Todos los ojos auscultan a los
que están en el estrado. El presidente y los ingenieros, mudos, se miran entre
sí. Discuten al fin.
-Es absurdo, no podemos sancionar
esta inconcebible petición.
-No, compañero, no es absurda.
Absurdo sería dejar este asunto en manos de quienes no han hecho nada, de
quienes han desoído esas voces. Sería cobardía esperar a que nuestra justicia
hiciera justicia; ellos ya no creerán nunca más en nosotros. Prefiero
solidarizarme con estos hombres, con su justicia primitiva, pero justicia al
fin; asumir con ellos la responsabilidad que me toque. Por mí, no nos queda
sino concederles lo que piden.
-Pero somos civilizados, tenemos
instituciones; no podemos hacerlas a un lado.
-Sería justificar la barbarie,
los actos fuera de la ley.
-¿Y qué peores actos fuera de la
ley que los que ellos denuncian? Si a nosotros nos hubieran ofendido como los
han ofendido a ellos; si a nosotros nos hubieran causado menos daños que los
que les han hecho padecer, ya hubiéramos matado, ya hubiéramos olvidado una
justicia que no interviene. Yo exijo que se someta a votación la propuesta.
-Yo pienso como usted, compañero.
-Pero estos tipos son muy
ladinos, habría que averiguar la verdad. Además, no tenemos autoridad para
conceder una petición como ésta.
Ahora interviene el presidente.
Surge en él el hombre del campo. Su voz es inapelable.

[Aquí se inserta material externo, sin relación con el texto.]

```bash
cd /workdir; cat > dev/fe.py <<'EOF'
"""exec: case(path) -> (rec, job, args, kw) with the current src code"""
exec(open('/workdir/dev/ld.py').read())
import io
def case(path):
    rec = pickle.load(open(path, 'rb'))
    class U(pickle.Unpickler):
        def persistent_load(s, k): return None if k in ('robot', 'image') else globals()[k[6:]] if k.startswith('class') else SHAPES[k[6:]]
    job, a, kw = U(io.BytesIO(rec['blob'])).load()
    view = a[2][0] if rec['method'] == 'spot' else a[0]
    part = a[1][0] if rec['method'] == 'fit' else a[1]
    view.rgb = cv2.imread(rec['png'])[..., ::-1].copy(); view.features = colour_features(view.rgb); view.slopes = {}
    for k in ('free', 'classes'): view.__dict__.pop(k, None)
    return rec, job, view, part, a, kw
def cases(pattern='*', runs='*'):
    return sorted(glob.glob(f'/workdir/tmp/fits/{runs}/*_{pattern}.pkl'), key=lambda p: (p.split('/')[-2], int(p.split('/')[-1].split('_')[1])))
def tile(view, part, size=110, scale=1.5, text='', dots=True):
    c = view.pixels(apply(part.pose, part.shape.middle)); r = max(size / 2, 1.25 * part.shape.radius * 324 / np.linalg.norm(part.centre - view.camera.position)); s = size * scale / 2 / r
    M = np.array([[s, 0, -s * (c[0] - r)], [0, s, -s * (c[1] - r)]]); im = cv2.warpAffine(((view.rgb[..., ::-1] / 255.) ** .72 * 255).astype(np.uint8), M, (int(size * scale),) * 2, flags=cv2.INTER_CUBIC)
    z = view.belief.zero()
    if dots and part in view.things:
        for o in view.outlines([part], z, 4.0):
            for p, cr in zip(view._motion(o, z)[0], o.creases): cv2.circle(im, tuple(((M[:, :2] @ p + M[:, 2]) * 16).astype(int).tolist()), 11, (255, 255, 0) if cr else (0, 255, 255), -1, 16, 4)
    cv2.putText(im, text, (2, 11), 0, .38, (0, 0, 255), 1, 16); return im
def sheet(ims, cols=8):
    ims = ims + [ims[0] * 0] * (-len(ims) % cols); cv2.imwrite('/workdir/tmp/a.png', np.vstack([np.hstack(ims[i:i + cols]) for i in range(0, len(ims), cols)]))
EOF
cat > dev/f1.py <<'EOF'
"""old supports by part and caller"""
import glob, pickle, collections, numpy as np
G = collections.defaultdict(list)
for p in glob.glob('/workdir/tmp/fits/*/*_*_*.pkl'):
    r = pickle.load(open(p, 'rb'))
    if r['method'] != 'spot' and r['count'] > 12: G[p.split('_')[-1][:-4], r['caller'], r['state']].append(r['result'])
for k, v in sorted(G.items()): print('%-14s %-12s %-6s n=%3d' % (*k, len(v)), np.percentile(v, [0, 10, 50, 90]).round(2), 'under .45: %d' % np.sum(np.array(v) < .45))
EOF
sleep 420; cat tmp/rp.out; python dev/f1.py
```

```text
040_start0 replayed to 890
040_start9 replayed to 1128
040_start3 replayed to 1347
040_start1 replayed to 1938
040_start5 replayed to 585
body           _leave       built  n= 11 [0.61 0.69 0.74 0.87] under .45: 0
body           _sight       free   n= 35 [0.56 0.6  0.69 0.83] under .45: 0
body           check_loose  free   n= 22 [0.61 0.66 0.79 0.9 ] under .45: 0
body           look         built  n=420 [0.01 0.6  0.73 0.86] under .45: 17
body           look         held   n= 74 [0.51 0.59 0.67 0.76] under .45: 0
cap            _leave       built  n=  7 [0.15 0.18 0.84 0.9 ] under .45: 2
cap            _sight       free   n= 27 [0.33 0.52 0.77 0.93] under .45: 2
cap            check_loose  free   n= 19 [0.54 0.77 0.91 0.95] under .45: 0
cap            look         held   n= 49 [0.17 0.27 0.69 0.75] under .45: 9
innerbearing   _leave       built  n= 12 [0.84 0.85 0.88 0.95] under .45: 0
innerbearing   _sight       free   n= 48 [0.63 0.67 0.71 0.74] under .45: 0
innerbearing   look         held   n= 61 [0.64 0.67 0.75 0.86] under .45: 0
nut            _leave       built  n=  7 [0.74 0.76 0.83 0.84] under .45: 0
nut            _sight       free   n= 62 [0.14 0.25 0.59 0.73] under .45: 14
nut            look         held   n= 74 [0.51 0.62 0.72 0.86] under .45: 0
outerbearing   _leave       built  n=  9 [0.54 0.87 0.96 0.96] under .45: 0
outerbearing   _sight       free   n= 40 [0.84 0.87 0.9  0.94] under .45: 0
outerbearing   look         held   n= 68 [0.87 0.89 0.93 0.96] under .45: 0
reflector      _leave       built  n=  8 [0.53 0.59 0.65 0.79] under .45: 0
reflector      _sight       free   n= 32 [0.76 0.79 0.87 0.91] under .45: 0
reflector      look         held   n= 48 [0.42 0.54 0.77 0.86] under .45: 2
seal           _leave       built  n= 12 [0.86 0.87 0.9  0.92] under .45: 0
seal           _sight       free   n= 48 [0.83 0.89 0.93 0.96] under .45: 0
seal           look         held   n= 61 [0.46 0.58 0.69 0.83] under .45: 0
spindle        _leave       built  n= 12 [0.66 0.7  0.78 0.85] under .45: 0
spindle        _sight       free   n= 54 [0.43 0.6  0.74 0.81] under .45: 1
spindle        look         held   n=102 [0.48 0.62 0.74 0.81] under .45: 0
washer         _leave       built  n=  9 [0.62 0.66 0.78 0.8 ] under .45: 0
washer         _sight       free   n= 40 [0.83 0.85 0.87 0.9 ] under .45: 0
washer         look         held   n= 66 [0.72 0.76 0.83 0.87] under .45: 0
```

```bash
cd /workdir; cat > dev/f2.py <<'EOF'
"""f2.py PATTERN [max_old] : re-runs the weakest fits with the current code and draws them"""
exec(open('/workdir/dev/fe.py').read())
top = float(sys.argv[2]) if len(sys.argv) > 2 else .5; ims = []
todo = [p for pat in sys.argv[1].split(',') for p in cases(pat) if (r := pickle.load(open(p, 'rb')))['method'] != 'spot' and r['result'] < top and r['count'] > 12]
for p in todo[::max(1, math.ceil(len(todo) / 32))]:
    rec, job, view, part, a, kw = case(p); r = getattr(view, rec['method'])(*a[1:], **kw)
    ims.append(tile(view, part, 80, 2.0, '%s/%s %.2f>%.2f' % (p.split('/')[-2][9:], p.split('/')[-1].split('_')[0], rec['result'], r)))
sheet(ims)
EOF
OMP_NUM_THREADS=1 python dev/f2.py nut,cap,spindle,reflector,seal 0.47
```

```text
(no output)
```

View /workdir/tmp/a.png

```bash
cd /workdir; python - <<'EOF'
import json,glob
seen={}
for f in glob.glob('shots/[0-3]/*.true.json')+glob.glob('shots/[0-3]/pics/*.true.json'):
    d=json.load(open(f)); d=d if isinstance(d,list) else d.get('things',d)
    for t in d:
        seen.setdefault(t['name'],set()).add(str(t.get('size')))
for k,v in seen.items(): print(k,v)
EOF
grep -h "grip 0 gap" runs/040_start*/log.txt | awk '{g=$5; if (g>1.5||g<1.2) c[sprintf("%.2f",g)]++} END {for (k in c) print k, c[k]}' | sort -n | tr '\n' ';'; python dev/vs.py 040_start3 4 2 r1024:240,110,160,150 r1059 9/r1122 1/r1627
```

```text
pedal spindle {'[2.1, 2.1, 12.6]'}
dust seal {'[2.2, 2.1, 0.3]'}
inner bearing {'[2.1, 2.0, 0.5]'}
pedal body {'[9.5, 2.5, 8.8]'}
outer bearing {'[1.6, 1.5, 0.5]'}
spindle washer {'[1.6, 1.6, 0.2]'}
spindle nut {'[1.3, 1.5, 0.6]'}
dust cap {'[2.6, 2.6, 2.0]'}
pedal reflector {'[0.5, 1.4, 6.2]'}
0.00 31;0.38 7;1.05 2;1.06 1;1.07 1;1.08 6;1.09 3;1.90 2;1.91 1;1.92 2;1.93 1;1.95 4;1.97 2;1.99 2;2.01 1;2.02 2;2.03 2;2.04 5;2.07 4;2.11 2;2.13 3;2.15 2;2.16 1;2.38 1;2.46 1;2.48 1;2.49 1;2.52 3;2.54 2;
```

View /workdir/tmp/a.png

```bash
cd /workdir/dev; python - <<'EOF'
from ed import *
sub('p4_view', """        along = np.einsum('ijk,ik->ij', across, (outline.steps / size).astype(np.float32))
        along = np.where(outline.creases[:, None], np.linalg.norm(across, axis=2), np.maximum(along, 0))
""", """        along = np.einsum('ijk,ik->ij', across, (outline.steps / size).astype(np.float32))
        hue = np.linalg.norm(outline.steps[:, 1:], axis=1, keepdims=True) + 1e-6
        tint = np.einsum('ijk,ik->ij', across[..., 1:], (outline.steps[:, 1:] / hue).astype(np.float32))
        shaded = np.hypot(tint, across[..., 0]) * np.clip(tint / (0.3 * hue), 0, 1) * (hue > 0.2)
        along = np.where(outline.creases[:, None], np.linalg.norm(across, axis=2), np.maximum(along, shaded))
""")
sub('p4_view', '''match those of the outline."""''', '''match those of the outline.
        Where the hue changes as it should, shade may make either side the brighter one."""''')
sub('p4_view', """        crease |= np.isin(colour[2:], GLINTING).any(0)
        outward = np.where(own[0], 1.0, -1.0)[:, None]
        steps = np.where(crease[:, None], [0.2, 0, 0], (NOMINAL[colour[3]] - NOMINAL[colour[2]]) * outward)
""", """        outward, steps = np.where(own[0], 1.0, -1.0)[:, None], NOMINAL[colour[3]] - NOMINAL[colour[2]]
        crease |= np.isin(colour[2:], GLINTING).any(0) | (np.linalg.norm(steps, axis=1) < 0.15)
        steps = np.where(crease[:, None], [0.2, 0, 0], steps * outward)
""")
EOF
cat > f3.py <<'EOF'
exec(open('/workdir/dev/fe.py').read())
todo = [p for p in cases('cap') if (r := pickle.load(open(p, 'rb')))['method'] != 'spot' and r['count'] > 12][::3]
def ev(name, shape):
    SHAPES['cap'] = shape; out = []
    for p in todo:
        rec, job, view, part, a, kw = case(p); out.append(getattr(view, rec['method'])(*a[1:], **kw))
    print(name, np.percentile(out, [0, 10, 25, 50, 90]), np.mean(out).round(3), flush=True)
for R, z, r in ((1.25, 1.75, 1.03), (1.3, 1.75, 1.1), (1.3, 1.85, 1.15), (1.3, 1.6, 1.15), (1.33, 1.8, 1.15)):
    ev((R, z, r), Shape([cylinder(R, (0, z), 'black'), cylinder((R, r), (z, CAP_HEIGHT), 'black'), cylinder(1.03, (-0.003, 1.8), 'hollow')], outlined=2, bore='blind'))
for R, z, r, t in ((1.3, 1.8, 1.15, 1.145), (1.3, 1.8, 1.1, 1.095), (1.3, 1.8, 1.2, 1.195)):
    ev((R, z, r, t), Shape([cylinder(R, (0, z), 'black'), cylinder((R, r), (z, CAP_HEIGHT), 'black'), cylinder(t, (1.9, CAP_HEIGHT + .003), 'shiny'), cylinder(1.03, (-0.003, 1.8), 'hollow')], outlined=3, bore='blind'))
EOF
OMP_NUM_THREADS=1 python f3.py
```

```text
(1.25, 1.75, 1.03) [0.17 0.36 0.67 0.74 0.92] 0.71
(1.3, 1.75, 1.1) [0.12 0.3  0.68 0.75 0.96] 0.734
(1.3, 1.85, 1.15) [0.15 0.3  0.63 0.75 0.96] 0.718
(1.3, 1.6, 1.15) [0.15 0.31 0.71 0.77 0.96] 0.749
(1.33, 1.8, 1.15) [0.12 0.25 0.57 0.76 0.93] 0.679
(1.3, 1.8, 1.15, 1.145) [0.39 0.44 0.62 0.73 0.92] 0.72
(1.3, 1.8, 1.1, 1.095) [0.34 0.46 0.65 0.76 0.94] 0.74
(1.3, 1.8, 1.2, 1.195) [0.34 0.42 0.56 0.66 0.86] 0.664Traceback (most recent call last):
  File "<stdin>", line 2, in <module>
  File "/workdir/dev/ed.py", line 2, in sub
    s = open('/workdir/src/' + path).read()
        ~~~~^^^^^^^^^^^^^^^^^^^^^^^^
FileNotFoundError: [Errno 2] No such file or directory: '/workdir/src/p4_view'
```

Será la asamblea la que decida.
Yo asumo la responsabilidad.
Se dirige al auditorio. Su voz es
una voz campesina, la misma voz que debe haber hablado
allá en el monte, confundida con
la tierra, con los suyos.
Se pone a votación la proposición
de los compañeros de San Juan de las Manzanas. Los
que estén de acuerdo en que se
les dé permiso para matar al Presidente Municipal, que
levanten la mano...
Todos los brazos se tienden a lo
alto. También las de los ingenieros. No hay una sola mano que no esté arriba,
categóricamente aprobando. Cada dedo señala la muerte inmediata, directa.
-La asamblea da permiso a los de
San Juan de las Manzanas para lo que solicitan.
Sacramento, que ha permanecido en
pie, con calma, termina de hablar. No hay alegría ni dolor en lo que dice. Su
expresión es sencilla, simple.
-Pos muchas gracias por el
permiso, porque como nadie nos hacía caso, desde ayer el Presidente Municipal
de San Juan de las Manzanas está difunto.